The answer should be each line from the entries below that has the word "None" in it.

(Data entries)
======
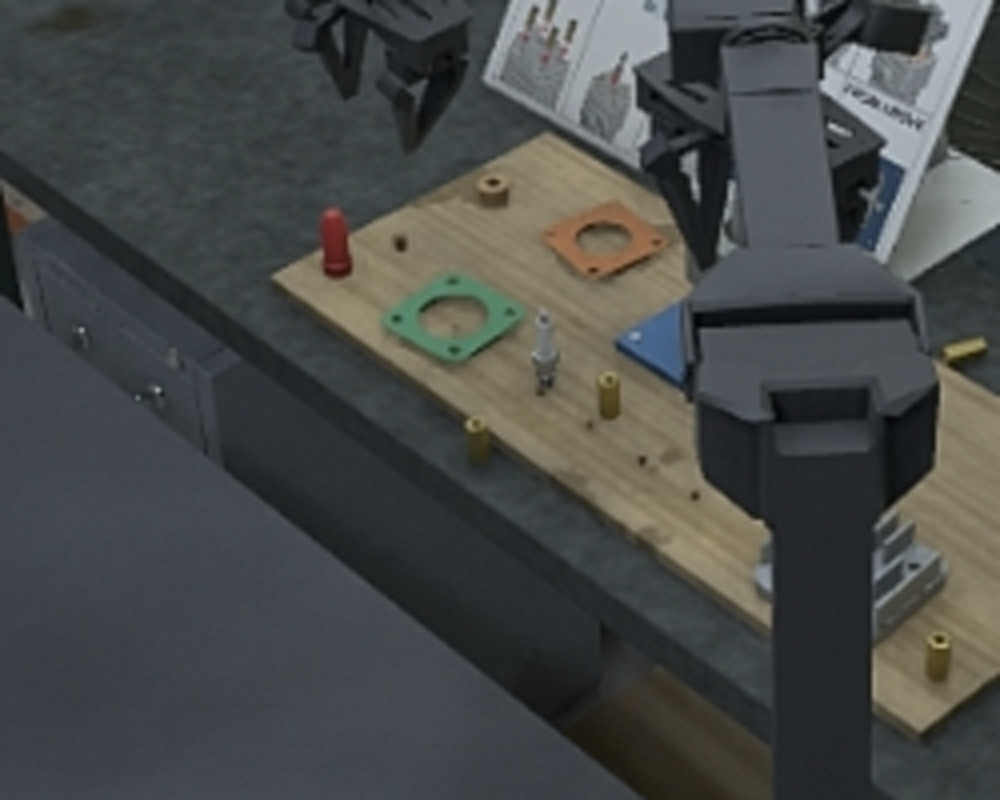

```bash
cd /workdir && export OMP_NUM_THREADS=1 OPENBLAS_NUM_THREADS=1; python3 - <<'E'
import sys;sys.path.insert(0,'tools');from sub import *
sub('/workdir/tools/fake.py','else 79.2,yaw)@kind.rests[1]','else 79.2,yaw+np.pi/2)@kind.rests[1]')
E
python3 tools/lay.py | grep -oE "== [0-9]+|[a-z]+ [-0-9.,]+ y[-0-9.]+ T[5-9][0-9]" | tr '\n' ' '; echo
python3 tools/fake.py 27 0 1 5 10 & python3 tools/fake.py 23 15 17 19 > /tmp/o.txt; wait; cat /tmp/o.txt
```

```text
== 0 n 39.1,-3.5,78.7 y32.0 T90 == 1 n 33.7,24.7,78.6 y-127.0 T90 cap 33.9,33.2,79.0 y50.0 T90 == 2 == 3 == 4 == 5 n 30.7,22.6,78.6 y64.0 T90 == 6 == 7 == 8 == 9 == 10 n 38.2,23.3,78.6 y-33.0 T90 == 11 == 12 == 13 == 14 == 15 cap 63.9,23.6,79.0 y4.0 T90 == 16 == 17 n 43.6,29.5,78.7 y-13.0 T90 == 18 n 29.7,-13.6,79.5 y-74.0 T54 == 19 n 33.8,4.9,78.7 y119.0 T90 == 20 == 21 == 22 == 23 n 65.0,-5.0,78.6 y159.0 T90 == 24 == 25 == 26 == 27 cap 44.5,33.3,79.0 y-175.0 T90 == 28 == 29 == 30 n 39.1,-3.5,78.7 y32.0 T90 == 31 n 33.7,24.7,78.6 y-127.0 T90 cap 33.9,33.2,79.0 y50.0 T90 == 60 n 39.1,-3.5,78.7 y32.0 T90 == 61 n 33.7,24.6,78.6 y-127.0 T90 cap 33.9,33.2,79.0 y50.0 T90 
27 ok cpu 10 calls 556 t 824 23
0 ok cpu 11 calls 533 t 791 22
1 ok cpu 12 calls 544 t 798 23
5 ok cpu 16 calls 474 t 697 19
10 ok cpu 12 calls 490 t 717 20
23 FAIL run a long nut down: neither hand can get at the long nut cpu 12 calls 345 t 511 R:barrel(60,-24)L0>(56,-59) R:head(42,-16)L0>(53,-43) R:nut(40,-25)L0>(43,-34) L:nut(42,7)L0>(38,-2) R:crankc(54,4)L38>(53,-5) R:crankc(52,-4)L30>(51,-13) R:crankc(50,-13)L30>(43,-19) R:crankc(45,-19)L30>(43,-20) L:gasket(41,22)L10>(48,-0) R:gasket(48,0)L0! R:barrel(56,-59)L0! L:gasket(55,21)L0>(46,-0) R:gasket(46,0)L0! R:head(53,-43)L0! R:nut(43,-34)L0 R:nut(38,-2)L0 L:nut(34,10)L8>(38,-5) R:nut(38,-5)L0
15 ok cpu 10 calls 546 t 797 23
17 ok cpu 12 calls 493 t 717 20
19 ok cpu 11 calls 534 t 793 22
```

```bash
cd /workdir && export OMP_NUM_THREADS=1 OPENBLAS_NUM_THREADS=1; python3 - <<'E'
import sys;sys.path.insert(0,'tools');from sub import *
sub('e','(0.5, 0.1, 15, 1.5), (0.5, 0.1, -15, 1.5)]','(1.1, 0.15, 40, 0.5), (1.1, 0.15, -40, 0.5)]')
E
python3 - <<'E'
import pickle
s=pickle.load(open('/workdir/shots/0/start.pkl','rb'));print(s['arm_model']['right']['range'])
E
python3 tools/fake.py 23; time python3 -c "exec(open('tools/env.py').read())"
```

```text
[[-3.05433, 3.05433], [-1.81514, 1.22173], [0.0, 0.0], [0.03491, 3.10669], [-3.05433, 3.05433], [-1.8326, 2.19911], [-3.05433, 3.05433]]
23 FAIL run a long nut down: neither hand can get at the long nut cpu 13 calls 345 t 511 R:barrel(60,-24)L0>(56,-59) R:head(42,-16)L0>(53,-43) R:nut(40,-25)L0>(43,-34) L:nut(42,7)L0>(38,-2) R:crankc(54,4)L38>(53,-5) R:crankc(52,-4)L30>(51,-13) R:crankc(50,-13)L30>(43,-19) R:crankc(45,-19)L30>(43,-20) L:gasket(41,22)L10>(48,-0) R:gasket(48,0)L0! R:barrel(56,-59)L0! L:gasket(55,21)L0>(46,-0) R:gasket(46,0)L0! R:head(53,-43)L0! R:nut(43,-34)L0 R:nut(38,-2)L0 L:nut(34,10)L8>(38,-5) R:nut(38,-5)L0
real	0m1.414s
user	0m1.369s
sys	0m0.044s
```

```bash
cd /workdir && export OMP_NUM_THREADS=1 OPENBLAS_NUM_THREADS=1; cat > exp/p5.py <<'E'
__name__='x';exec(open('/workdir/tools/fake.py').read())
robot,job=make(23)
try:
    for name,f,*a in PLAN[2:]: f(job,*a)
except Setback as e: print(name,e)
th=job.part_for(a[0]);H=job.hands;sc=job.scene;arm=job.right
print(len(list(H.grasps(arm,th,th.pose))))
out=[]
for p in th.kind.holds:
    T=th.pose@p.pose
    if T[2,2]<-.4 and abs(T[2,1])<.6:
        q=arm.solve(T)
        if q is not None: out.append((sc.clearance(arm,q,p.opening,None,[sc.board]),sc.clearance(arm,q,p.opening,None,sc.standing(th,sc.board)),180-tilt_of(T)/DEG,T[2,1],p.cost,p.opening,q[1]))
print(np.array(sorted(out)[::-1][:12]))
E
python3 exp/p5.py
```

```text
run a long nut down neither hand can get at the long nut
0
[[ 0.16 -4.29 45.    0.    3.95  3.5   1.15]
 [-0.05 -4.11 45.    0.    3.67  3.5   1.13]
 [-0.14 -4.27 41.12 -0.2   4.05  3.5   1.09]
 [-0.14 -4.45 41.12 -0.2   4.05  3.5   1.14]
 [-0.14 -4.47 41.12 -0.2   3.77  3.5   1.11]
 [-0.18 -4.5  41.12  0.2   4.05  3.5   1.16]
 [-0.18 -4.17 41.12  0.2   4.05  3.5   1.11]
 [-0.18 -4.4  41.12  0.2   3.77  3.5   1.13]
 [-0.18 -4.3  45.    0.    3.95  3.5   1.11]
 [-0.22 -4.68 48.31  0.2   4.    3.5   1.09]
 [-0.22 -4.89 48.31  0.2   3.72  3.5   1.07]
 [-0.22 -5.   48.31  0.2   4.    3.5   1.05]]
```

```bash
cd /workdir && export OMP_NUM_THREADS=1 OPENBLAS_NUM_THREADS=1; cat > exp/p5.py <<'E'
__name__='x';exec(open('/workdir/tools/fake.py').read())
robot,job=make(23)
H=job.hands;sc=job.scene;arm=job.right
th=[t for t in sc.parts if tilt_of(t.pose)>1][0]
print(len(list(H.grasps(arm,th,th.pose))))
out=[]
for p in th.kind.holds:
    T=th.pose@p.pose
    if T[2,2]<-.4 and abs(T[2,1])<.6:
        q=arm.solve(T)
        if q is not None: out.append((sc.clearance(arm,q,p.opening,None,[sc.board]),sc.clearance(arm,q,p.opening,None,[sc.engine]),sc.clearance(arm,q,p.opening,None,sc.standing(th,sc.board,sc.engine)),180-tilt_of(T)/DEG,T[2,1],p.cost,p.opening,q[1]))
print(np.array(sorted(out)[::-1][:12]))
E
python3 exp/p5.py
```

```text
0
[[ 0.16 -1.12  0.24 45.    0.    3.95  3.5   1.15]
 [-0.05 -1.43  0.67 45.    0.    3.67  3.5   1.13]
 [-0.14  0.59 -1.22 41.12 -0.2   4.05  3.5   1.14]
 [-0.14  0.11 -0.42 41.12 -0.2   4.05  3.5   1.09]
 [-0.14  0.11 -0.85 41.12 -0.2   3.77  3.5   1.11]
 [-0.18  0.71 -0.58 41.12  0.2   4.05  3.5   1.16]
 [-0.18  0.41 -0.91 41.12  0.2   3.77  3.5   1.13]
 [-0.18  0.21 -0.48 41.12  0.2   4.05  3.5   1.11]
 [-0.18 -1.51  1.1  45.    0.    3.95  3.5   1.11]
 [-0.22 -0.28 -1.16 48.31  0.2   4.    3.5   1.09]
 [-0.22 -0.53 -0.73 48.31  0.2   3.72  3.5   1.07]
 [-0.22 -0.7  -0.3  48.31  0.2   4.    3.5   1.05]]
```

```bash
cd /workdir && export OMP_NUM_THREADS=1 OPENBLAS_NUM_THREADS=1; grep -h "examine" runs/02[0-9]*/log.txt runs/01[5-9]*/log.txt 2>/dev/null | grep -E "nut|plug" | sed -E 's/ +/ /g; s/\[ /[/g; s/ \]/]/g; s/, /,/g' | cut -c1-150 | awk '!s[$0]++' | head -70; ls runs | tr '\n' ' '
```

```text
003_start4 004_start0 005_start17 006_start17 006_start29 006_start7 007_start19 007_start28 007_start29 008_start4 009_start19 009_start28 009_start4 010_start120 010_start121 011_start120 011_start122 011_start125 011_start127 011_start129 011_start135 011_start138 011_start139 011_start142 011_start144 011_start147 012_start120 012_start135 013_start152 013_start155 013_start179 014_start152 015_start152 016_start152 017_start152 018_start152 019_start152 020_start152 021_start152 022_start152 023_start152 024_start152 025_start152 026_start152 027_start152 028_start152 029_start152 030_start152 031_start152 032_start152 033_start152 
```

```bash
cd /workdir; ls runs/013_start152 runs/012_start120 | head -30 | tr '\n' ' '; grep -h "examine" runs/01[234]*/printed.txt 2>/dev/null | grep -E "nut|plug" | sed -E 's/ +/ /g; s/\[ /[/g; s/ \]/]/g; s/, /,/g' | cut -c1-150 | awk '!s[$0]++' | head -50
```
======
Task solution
        if q is not None: out.append((sc.clearance(arm,q,p.opening,None,[sc.board]),sc.clearance(arm,q,p.opening,None,sc.standing(th,sc.board)),180-tilt_of(T)/DEG,T[2,1],p.cost,p.opening,q[1]))
        if q is not None: out.append((sc.clearance(arm,q,p.opening,None,[sc.board]),sc.clearance(arm,q,p.opening,None,[sc.engine]),sc.clearance(arm,q,p.opening,None,sc.standing(th,sc.board,sc.engine)),180-tilt_of(T)/DEG,T[2,1],p.cost,p.opening,q[1]))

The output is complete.